I ask this next question in ignorance. Has there been co-operation between the Agricultural Institute, the research side of agriculture, and the grass meal factory? Has the co-operation been sufficient? Have the problems associated with making grass meal palatable as a stock food been solved in that period. There seems to be something missing in public relations because the sale of grass meal is not progressing very well. There seems to be a case for all parties interested in this project to come together. I have no objection to voting the small increase asked for by the Minister at this juncture so that the small industry shall be kept going. We have no other objection at this stage.
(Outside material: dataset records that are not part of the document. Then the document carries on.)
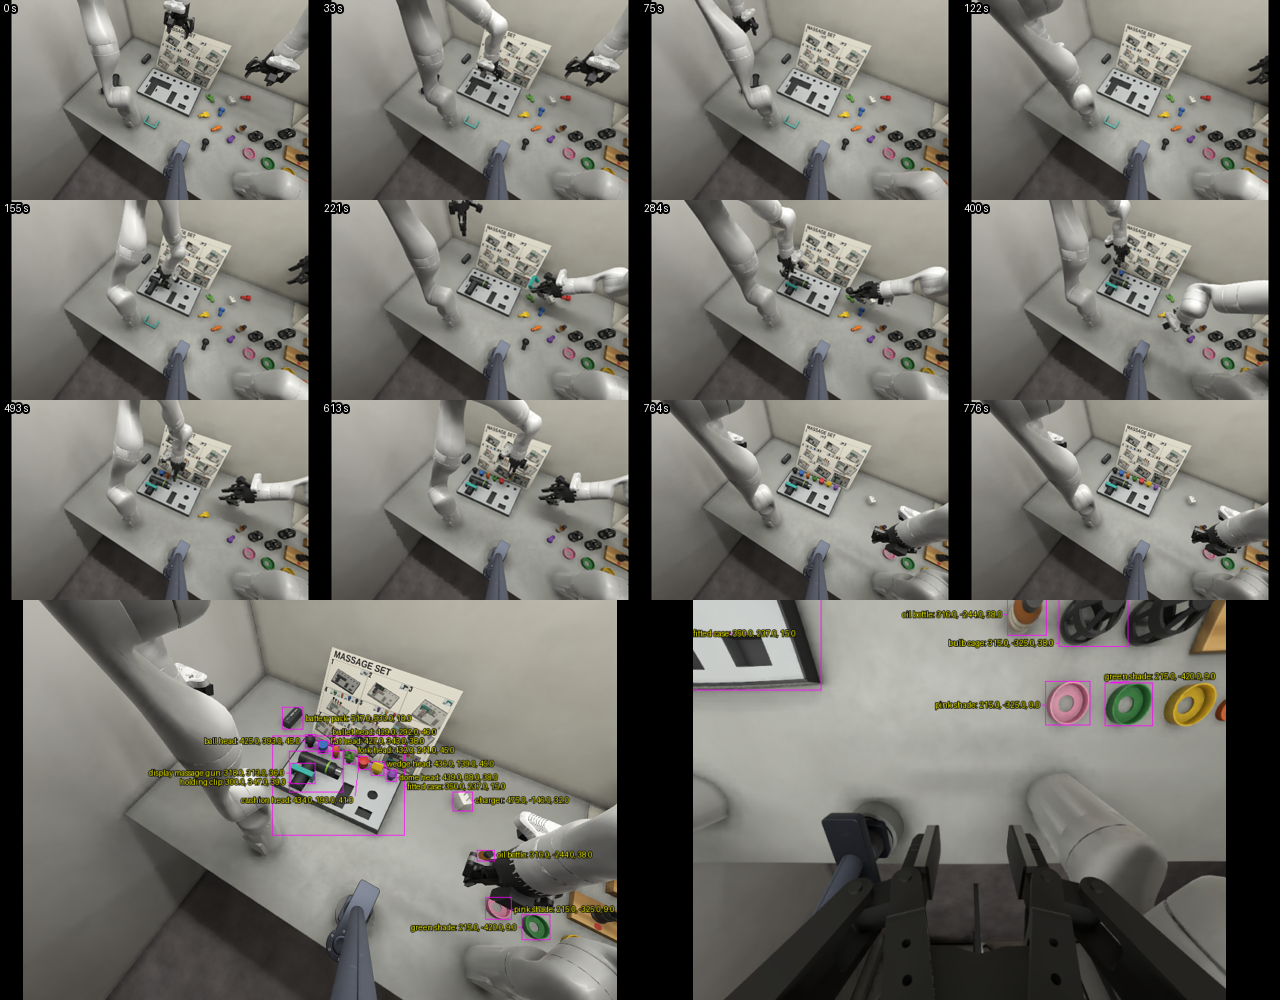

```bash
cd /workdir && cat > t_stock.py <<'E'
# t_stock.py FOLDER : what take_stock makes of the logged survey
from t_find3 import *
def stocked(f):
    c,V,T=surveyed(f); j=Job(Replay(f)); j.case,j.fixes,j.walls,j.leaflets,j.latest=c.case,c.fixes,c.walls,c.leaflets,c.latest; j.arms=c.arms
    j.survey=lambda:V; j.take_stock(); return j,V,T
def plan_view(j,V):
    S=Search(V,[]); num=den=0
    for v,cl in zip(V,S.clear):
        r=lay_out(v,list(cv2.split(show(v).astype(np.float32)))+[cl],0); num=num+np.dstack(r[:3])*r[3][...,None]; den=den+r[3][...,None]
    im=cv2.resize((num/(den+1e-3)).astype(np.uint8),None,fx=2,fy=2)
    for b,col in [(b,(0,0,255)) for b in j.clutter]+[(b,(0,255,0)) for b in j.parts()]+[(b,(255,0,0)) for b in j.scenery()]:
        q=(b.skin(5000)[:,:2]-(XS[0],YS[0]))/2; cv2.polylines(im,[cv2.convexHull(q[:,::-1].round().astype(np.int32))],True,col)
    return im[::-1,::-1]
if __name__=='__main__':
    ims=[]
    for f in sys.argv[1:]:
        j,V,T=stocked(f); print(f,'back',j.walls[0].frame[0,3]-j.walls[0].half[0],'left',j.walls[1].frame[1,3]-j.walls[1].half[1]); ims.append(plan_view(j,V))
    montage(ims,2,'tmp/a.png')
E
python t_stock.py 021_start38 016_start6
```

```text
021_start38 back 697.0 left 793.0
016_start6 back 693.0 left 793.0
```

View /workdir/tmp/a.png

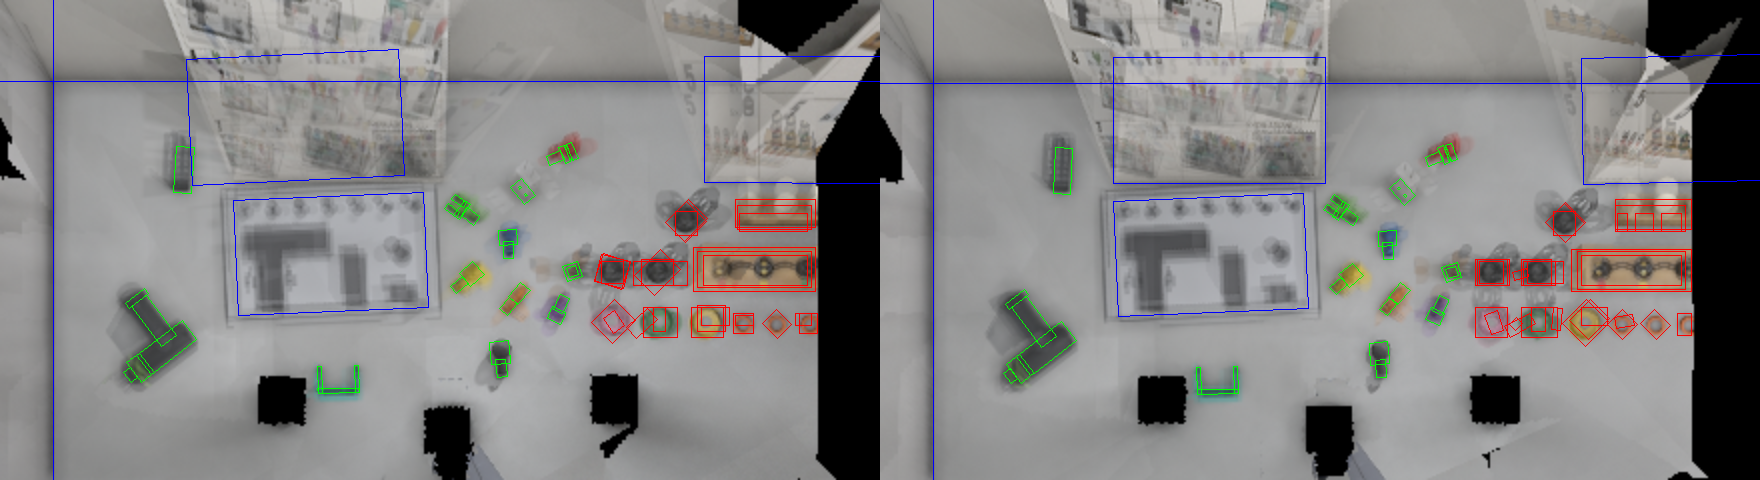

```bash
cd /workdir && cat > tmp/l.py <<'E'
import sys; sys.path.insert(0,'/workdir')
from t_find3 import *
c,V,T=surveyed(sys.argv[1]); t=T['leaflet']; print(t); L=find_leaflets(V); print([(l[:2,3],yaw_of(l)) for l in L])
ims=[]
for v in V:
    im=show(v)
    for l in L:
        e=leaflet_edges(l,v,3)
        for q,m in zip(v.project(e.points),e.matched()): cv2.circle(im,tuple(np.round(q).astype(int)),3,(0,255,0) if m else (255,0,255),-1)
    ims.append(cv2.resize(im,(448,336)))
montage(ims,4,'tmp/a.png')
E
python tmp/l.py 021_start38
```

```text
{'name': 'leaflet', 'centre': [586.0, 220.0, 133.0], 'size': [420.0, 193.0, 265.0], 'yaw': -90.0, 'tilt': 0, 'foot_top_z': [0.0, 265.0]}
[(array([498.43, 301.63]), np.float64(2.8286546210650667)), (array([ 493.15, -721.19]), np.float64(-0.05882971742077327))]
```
I should like to see the Minister setting up a committee to examine the progress of the industry. If we cannot very substantially increase the target over the next five year period, I cannot see much hope for the industry as such. I hope for a target increase of tenfold. It is only by committee action and by careful study that we can arrive at that target. The present measure is, perhaps, a panic measure. There is urgent need for extra capital. The situation has to be dealt with and is too urgent to await inquiry. This amount will only keep the industry alive. We want it to expand. Now when we are at the beginning of a new period of Government and at the beginning of the Third Programme, I should like to see the Minister taking the initiative in getting many subjects like this back to committees. I should like to see the Minister using the new Seanad in that capacity. The Minister would get great co-operation from all concerned. It is impossible to make a snap judgment on the figures as they have been presented to us and as they are seemingly available to the Minister at this juncture. They do not answer our question as to when we can make an industry contribute in a worthwhile manner to the development of that region.

We want to know about the board of Min Fhéir Teoranta. Are they sufficiently representative and do they command the confidence of the interests involved? Are the organised farmers and the research-minded agriculturalists represented on this board? I do not know myself. I have not the personnel of the board before me. I presume the board will be due for renewal shortly. I should like the Minister to take this opportunity to see that we get a more aggressive board. The record is anything but a success story.

With these few comments, I am quite agreeable to support the measure, as it is purely an interim step, in the hope that the Minister will be back for a greatly increased sum as a result of a re-examination, and that our target figure will be increased at least tenfold if this industry is one which will make a contribution to our economic progress in the 1970's.

Also, indeed, I could not see such an industry surviving in the free trade competition which we must face in the next decade. It could hardly survive based on the small standard of production it has got. It would need to link perhaps even out of that part of North Mayo where it may not be possible to get an adequate supply of grass for conversion, and it may need to link into many other areas. If we are to have a grass meal project it should now be moving into the national level and should have figures commensurate with that.

As one who was associated with this project in its very early stages and up to the time that I was a candidate for the Seanad, I should like to give a reasonable, fair and honest picture to the House. I want you to consider an area in North Mayo where nine-tenths of all that you can see, standing at the highest point of the highest hill in the area, is blanket bog, where there is not an industry of any type or shape, where the people are depending on the dole and the money they can earn by migration and emigration. You are asked here today more or less to compare that area with an area where grass can be produced naturally without any development whatsoever, where the land on which it is produced is eminently suitable for tillage, market gardening, beef production or vegetable production.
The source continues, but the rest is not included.